Diagnostic performance of multidetector computed tomography in distinguishing unilateral from bilateral abnormalities in primary hyperaldosteronism: comparison of multidetector computed tomography with adrenal vein sampling.

Objective The management of patients with primary hyperaldosteronism (PH) varies depending on whether the unregulated aldosterone secretion localizes to a single unilateral adrenal gland, traditionally determined using adrenal vein sampling (AVS). This study seeks to determine if the performance of multidetector computed tomography (MDCT) examinations performed using the latest scanner technology can reasonably match the results of AVS, and potentially avoid AVS in some patients. Materials and Methods Computed tomographic scans in 56 patients with PH were independently reviewed by 2 radiologists for the presence of adrenal nodules and qualitative adrenal thickening. Results were correlated with AVS results. Results Of 35 patients with MDCT evidence of unilateral nodules, the imaging findings correctly predicted AVS localization in only 23 (65.7%) cases.

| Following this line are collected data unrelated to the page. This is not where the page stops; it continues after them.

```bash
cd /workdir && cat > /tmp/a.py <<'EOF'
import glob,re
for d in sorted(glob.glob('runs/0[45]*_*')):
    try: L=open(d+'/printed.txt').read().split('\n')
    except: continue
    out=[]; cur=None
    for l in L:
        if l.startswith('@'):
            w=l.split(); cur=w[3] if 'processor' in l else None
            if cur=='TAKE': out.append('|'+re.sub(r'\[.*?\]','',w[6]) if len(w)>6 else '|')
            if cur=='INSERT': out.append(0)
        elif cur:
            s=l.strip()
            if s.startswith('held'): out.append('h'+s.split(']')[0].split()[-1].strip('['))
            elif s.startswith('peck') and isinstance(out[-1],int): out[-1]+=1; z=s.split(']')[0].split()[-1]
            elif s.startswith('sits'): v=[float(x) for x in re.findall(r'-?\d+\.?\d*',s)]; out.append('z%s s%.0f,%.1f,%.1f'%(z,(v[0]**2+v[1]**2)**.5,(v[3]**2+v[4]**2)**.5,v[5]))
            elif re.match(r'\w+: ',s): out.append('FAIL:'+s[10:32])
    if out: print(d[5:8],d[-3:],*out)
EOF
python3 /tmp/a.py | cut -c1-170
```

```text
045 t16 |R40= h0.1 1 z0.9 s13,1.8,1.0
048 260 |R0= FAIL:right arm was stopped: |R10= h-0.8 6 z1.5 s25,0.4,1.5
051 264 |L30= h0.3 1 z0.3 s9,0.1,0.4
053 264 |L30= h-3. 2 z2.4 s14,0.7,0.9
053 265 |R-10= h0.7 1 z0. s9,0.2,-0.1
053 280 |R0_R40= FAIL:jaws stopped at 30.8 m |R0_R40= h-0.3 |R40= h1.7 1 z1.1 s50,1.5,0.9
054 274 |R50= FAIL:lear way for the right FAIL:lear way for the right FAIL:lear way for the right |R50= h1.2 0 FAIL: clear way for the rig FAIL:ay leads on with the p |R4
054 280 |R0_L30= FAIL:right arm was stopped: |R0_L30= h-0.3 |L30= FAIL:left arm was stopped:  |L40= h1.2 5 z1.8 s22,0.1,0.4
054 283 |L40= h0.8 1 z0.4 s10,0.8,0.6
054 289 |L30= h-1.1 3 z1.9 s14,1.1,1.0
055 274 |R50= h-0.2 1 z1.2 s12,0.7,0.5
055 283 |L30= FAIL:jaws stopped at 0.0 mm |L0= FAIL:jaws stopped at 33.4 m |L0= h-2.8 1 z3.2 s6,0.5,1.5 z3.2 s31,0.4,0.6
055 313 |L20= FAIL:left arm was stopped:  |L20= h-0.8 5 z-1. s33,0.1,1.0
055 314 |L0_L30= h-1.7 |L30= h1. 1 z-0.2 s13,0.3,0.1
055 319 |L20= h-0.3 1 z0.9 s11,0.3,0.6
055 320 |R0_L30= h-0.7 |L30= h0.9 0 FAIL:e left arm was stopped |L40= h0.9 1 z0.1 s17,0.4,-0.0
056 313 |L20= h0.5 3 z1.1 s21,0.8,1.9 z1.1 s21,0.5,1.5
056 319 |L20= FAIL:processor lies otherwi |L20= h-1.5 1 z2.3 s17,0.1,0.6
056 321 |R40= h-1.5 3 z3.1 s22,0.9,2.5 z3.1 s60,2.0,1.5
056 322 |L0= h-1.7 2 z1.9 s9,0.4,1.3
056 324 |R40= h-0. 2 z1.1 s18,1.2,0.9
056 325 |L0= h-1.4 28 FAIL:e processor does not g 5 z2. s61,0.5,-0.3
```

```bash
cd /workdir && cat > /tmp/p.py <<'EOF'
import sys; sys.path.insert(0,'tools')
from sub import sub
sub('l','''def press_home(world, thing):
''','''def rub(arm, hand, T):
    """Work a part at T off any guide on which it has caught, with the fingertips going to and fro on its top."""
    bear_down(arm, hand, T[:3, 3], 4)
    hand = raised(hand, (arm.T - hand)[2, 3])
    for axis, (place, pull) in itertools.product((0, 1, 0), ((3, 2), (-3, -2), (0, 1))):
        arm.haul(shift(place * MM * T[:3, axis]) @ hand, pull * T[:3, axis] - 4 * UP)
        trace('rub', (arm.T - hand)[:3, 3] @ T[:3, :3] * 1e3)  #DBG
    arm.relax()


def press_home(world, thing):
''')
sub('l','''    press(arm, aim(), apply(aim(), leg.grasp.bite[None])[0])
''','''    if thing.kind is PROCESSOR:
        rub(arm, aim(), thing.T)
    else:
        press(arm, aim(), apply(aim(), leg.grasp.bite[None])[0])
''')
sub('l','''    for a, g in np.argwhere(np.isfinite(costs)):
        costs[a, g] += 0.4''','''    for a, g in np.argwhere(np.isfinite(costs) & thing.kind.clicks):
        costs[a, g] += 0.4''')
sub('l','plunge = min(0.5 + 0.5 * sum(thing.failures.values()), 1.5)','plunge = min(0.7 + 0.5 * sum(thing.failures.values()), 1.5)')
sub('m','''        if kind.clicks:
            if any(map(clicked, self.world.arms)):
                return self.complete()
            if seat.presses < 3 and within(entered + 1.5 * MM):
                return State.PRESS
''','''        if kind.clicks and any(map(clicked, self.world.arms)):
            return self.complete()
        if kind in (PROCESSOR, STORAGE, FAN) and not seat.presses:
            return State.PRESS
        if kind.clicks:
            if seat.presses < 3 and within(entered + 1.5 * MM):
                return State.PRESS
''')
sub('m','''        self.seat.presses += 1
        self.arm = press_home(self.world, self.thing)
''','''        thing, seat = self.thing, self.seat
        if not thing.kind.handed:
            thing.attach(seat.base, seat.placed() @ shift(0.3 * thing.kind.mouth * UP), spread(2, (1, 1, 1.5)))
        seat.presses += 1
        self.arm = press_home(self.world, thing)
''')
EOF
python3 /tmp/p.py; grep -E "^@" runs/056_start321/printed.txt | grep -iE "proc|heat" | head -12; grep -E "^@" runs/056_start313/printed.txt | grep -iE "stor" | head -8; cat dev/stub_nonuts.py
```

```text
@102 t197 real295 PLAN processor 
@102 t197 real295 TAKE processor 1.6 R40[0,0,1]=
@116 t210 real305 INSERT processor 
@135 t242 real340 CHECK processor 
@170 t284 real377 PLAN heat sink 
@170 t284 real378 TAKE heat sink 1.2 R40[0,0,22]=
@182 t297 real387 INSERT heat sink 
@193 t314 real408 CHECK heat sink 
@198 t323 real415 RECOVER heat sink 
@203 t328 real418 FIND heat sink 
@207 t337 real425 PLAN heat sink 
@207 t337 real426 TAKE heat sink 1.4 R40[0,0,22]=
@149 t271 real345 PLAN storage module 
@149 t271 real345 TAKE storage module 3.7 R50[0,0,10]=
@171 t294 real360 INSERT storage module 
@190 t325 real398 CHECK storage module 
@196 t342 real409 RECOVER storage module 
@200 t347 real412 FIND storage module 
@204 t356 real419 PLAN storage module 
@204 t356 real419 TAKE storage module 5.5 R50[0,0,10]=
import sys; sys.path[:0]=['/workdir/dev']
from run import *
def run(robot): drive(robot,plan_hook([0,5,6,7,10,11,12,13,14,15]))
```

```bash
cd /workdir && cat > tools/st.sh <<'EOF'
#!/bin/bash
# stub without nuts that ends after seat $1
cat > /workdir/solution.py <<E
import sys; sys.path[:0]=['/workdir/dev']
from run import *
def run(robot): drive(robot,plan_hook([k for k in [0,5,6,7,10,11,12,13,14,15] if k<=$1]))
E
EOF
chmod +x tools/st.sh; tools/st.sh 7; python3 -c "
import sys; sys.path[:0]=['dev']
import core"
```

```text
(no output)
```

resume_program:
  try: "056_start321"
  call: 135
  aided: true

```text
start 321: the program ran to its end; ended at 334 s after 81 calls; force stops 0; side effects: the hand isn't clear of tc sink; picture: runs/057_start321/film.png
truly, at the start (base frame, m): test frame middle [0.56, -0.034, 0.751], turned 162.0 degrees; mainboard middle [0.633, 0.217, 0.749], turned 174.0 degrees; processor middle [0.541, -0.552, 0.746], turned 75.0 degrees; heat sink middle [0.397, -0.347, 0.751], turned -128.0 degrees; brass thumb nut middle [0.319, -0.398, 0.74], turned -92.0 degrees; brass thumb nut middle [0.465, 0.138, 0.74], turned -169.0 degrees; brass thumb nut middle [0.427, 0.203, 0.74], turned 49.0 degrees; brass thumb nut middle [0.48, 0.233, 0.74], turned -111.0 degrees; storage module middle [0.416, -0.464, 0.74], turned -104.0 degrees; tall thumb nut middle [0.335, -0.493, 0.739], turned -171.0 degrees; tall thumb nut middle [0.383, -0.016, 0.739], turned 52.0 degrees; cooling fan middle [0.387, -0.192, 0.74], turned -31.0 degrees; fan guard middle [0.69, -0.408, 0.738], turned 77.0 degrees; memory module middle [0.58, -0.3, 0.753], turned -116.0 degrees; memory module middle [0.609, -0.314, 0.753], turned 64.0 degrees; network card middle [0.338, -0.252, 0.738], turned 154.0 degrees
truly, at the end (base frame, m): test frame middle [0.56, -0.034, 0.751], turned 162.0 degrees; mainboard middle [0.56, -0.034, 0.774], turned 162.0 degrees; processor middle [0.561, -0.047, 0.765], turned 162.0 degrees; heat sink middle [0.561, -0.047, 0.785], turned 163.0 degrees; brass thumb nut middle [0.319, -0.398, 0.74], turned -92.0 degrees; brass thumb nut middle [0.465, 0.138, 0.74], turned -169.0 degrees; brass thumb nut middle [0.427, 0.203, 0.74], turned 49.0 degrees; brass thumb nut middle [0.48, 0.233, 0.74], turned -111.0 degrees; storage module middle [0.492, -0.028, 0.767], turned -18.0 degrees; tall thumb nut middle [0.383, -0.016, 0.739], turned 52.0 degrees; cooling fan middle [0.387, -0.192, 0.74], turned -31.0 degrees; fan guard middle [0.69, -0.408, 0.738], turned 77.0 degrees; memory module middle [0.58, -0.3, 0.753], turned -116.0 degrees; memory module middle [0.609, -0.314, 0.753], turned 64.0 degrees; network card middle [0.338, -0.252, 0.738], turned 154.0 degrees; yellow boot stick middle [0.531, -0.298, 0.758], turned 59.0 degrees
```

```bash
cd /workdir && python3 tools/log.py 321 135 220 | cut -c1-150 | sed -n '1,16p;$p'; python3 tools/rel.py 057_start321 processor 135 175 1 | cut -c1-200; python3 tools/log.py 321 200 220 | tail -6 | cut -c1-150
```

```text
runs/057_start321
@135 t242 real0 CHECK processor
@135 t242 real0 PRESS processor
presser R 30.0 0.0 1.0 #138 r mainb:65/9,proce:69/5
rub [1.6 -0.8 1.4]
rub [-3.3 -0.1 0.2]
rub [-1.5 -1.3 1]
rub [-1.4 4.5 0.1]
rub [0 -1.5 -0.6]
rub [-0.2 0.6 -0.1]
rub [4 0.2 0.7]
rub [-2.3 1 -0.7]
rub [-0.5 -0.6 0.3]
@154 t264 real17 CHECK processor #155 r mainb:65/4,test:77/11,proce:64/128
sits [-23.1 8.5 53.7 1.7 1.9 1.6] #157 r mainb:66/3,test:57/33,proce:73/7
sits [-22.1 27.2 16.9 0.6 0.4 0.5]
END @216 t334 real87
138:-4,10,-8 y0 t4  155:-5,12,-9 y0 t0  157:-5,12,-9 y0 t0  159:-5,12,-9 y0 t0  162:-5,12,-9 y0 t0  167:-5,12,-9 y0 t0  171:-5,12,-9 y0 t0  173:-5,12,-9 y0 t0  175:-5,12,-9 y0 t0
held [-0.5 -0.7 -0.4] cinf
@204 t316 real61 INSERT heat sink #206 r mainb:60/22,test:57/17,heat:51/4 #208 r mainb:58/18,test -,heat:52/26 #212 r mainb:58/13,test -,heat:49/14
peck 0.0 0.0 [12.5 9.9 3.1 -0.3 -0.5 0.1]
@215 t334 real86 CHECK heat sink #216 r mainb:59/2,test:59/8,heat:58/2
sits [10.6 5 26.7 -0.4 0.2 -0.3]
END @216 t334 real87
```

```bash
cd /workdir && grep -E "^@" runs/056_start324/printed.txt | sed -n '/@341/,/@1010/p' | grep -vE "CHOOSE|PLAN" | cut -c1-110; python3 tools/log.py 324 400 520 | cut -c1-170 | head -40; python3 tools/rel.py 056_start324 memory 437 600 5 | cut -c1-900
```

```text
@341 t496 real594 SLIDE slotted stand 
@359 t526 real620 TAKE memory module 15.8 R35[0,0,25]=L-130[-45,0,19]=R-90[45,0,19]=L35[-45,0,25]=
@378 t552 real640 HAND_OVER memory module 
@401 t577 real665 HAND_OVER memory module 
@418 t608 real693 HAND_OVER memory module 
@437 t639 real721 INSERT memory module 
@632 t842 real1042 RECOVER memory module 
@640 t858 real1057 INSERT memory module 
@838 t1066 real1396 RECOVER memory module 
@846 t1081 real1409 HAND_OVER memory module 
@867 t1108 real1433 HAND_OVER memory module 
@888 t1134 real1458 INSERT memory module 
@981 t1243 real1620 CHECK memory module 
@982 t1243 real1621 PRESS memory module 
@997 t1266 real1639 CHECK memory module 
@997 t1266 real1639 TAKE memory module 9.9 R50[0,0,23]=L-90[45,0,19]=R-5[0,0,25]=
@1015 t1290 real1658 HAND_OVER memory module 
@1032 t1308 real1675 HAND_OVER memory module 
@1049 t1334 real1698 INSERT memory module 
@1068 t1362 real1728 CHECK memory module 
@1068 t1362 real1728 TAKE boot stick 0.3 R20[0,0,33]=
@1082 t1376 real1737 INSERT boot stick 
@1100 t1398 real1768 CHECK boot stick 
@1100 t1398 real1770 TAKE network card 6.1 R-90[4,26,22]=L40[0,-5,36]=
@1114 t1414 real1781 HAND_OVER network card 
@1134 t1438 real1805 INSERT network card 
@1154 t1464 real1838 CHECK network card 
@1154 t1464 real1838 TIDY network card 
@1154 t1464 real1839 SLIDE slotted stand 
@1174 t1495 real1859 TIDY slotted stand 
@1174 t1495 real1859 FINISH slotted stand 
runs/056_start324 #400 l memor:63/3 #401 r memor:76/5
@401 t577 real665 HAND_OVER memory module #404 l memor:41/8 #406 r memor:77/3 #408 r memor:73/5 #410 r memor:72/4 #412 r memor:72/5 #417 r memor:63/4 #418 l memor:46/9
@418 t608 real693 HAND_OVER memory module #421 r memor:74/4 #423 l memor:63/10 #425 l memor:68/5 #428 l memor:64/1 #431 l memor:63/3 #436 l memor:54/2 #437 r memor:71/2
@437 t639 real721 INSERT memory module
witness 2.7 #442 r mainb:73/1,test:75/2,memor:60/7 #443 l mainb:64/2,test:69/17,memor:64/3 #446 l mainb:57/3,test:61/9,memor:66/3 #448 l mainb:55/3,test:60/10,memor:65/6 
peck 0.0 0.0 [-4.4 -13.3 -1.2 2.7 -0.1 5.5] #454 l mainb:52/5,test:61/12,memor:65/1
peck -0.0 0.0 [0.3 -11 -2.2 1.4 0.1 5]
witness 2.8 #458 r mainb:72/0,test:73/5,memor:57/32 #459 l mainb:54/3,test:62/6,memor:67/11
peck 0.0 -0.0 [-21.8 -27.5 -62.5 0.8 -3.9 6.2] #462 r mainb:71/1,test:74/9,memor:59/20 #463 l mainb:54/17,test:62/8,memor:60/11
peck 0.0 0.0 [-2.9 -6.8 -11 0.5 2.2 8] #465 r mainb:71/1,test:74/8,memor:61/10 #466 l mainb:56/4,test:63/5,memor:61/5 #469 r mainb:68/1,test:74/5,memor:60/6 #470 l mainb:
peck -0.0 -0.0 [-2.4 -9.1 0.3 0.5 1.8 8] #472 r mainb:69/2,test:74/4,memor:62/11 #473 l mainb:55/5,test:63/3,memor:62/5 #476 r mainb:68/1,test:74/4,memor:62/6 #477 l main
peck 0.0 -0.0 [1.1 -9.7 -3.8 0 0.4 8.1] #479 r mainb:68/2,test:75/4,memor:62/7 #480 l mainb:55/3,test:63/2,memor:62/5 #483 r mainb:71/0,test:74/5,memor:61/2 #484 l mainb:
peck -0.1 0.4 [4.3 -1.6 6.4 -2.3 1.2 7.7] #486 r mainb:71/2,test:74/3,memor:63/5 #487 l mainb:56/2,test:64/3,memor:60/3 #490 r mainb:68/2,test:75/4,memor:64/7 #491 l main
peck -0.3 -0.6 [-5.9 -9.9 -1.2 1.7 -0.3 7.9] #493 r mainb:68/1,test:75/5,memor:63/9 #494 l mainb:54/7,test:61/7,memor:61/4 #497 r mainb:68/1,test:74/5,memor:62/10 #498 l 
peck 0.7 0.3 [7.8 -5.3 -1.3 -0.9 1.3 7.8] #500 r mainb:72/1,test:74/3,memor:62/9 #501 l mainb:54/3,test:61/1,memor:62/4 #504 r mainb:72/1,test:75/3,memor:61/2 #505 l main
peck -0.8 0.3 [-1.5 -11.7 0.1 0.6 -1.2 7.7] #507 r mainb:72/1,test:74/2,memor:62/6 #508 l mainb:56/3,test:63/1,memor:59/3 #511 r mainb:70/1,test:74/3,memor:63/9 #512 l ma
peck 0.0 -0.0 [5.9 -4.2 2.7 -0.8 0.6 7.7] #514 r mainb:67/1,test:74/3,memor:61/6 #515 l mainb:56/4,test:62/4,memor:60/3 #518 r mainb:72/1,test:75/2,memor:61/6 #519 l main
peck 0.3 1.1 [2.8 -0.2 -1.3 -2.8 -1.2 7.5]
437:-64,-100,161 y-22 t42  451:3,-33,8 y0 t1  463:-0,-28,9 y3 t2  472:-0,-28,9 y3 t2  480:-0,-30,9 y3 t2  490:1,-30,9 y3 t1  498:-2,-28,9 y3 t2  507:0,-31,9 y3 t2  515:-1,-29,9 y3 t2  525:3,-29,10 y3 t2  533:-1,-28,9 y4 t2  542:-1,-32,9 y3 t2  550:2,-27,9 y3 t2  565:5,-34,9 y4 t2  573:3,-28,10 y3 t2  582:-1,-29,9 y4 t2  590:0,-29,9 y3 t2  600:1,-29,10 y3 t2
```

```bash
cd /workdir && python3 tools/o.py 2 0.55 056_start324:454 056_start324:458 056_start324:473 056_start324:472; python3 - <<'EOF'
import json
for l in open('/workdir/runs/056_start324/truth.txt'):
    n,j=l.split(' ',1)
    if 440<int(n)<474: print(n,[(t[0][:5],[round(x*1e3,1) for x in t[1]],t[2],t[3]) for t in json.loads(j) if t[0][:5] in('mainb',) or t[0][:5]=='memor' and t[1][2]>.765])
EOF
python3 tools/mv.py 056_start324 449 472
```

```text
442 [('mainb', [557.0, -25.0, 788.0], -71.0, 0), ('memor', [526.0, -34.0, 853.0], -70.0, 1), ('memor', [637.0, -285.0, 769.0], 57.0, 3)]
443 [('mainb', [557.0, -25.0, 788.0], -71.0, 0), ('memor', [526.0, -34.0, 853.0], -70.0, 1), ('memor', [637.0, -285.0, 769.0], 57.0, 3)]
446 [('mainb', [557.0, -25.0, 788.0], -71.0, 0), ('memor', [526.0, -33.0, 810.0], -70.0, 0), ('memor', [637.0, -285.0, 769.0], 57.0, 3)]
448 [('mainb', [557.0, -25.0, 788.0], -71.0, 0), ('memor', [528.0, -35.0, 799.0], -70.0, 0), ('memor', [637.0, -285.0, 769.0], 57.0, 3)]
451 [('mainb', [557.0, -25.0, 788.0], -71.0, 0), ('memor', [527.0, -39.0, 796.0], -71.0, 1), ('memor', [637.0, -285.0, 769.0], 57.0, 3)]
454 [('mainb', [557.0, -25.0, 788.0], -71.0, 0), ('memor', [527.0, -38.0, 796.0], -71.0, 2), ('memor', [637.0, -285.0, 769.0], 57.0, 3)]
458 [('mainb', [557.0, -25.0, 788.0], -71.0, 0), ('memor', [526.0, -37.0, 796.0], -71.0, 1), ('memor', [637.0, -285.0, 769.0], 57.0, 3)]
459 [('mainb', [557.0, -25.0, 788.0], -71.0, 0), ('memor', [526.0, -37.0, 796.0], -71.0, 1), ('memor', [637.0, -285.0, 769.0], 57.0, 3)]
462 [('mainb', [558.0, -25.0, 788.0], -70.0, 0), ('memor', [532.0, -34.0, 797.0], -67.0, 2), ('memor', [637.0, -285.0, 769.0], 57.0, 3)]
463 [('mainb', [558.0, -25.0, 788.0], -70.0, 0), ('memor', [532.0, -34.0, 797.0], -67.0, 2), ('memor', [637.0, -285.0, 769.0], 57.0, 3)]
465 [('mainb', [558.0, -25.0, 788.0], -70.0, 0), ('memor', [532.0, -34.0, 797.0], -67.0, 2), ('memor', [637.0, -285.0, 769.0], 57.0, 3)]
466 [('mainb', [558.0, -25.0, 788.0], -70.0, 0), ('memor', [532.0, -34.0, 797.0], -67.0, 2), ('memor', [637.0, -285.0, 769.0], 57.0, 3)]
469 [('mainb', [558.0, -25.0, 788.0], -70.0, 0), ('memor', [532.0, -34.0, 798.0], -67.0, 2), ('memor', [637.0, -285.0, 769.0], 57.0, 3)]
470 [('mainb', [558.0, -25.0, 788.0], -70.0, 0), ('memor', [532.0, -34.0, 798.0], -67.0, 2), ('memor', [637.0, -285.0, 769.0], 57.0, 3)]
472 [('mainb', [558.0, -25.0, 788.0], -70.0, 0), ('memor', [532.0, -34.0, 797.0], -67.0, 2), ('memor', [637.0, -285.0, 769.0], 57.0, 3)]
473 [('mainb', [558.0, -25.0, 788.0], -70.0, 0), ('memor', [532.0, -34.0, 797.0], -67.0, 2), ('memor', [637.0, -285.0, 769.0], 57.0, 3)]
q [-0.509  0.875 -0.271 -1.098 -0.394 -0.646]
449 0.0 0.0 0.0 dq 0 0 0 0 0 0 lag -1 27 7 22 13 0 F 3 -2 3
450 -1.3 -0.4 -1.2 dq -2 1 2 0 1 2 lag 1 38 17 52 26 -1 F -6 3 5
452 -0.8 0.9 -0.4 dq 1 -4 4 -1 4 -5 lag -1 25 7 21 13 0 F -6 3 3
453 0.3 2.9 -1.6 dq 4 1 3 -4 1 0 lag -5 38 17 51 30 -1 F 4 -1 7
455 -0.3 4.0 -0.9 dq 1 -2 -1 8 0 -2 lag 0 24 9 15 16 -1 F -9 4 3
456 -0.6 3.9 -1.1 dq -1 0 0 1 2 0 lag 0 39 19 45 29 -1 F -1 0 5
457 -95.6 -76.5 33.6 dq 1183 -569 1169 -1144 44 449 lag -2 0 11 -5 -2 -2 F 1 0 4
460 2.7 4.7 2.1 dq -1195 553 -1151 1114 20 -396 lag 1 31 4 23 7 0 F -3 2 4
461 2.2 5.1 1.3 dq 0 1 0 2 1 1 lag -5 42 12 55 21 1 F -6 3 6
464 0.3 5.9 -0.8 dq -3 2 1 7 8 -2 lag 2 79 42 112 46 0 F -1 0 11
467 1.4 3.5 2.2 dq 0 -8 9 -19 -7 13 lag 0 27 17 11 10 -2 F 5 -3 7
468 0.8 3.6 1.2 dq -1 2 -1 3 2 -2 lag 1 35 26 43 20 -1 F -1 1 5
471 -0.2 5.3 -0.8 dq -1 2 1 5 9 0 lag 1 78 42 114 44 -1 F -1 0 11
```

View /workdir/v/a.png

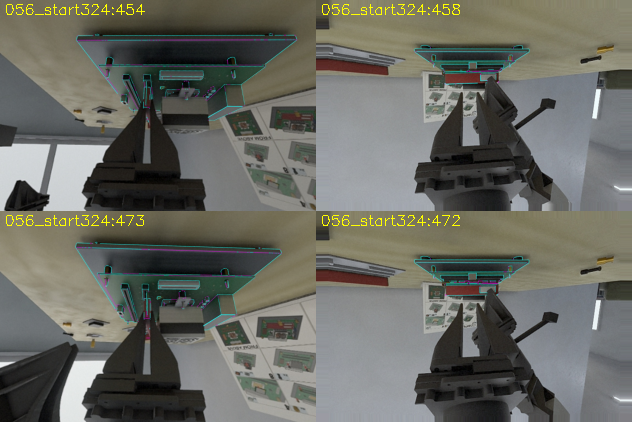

When stratified by size, MDCT was accurate in only 71.4% of cases for nodules measuring 10 mm or less, and only 55.0% of cases for nodules measuring 11 to 20 mm. Of the 12 cases where MDCT did not correctly localize, AVS localized to the contralateral adrenal gland in 4 cases, whereas AVS suggested no lateralization in 8 cases. In patients with normal bilateral adrenal glands on MDCT, 2/7 (28.6%) of cases demonstrated unilateral localization on AVS, and in patients with bilateral adrenal nodules, only 3/14 (21.4%) did not demonstrate lateralization on AVS. Conclusions Multidetector computed tomography, even when performed with the latest generation of MDCT scanners, does not offer sufficient diagnostic accuracy to replace AVS in patients with PH.